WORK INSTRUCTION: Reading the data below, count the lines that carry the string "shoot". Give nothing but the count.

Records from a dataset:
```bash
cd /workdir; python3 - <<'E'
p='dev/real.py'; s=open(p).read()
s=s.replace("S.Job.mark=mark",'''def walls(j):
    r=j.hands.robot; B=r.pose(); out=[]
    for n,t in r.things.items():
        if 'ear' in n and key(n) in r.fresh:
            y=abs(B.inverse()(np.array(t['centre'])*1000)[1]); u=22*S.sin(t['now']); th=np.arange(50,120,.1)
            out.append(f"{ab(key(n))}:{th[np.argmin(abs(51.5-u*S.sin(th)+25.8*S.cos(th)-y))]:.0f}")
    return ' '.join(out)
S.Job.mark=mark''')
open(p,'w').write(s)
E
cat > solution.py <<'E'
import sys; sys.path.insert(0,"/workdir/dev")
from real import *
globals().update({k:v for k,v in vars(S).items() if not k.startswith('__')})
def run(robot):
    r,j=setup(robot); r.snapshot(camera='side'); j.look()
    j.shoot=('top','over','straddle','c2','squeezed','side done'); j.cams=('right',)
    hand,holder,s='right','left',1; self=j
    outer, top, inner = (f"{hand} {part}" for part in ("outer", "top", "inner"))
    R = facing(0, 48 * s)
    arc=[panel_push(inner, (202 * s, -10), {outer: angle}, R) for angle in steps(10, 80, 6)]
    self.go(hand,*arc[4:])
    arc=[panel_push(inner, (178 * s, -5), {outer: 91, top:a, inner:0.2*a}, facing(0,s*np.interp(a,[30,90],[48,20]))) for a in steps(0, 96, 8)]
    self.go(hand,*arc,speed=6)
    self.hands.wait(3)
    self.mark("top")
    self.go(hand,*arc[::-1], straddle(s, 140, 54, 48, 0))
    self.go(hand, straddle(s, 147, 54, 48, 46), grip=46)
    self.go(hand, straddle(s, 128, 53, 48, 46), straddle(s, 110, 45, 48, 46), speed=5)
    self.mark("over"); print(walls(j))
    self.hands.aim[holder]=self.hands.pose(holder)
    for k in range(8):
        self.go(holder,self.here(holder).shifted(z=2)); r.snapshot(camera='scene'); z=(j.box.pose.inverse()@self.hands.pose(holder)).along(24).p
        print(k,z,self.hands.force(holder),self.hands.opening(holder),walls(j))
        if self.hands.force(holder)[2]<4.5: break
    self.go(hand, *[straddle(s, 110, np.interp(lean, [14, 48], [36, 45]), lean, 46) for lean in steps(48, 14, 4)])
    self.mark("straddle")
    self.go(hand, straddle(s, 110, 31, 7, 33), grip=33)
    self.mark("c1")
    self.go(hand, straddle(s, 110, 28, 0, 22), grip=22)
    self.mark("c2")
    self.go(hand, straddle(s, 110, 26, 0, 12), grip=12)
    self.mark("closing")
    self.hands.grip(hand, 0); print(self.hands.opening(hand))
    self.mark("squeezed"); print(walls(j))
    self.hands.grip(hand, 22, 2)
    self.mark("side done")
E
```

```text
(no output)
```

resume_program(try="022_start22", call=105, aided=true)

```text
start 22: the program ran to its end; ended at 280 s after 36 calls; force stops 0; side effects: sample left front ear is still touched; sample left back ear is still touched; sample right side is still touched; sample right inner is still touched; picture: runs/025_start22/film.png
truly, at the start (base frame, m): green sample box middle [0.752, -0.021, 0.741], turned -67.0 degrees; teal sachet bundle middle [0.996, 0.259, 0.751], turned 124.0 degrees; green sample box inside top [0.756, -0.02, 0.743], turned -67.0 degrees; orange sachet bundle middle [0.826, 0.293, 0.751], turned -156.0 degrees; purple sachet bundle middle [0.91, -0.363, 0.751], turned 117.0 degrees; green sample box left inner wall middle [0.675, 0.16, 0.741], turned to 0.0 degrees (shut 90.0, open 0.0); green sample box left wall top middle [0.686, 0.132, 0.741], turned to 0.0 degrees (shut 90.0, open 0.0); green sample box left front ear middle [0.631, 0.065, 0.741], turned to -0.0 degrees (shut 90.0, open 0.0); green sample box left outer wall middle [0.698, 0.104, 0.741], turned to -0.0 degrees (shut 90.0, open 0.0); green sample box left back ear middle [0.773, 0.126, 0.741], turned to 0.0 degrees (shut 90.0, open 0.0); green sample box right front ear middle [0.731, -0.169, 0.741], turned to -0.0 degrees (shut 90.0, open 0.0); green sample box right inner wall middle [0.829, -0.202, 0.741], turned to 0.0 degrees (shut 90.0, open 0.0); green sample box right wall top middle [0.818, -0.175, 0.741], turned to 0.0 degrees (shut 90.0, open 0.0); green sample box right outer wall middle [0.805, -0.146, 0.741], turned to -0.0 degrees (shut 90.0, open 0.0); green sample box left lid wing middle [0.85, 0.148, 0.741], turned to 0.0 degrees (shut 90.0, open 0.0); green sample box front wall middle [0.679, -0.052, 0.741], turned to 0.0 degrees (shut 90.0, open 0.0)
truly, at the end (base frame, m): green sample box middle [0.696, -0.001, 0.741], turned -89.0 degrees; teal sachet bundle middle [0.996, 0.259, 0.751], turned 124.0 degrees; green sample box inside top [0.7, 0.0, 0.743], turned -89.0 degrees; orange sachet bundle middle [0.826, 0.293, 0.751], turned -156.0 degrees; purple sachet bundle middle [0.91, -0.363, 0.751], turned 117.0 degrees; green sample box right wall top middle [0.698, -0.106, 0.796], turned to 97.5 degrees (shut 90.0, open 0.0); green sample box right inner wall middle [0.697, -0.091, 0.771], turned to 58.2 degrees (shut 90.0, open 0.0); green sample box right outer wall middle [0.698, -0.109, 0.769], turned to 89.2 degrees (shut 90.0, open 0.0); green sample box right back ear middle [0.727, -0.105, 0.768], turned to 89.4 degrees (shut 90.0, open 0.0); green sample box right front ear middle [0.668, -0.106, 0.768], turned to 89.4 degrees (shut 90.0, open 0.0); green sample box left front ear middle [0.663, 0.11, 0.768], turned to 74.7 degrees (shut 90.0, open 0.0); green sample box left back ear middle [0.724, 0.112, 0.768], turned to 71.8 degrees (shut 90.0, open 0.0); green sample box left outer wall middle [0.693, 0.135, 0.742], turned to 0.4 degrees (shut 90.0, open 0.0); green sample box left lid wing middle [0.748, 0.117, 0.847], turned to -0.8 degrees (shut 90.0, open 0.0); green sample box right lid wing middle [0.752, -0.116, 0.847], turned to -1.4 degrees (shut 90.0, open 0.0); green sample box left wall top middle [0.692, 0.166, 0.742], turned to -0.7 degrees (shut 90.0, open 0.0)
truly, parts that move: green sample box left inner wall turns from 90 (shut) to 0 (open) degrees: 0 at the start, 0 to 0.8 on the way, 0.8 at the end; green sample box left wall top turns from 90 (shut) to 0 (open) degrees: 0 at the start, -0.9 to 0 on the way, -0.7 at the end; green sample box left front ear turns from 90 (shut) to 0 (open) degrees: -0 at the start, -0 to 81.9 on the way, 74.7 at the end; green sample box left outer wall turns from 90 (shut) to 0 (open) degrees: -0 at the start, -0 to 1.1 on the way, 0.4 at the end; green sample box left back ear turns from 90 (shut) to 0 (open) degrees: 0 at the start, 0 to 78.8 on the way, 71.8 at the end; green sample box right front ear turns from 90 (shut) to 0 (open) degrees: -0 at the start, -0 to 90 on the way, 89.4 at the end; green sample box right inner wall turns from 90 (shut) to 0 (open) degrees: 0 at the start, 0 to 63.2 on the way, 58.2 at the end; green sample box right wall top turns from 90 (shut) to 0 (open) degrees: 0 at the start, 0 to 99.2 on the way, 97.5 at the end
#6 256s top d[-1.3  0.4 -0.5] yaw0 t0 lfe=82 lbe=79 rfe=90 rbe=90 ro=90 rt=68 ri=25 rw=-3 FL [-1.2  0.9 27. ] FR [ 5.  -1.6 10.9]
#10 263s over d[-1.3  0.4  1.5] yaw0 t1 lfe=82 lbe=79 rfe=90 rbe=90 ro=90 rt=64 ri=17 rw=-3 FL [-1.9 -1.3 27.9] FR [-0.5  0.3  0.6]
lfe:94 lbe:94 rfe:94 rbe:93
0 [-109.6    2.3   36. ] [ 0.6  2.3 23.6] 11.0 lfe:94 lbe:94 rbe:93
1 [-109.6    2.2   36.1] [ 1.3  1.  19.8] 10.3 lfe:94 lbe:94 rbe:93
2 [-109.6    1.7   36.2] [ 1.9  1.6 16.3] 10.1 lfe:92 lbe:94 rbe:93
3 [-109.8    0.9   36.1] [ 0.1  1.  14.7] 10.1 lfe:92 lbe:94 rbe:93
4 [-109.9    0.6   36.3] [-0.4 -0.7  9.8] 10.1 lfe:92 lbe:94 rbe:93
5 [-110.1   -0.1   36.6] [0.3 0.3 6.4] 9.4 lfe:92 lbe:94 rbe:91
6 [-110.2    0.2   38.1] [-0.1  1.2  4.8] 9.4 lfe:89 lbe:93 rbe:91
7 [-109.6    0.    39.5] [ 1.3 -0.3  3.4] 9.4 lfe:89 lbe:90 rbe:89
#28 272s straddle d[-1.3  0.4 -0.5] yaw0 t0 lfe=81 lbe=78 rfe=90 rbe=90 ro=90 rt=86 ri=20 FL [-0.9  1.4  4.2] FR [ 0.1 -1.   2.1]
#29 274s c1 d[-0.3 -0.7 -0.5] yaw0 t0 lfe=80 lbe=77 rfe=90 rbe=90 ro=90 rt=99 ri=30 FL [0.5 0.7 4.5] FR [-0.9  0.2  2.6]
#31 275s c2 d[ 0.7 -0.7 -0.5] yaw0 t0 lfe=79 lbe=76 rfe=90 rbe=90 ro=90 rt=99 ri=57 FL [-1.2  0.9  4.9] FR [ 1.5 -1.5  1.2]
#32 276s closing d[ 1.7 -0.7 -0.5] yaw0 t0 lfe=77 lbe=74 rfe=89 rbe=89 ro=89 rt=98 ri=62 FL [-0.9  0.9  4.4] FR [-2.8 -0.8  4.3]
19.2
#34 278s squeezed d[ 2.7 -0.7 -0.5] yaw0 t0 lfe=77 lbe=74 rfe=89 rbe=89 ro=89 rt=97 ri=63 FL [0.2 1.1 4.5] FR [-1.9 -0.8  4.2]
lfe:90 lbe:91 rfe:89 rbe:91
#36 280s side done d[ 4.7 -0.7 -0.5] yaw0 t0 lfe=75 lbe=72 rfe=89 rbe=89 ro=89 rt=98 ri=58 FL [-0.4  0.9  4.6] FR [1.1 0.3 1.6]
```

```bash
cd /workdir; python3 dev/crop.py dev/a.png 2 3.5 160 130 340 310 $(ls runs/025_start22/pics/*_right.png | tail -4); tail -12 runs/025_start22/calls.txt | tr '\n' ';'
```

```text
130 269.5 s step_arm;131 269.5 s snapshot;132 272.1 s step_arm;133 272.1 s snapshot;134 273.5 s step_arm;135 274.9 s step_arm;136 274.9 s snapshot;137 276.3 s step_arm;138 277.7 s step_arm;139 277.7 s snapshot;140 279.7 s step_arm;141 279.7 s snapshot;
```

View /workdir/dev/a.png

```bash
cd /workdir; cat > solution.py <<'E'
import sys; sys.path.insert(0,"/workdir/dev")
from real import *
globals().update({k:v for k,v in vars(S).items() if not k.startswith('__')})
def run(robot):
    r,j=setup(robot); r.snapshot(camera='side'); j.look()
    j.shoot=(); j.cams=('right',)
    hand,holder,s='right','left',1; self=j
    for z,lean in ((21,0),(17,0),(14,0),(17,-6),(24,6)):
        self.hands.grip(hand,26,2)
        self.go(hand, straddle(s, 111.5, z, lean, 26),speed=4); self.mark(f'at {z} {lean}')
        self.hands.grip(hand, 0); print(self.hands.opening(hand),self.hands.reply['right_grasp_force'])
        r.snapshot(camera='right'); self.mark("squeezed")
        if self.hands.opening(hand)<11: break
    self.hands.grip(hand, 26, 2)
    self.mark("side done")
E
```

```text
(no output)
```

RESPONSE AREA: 2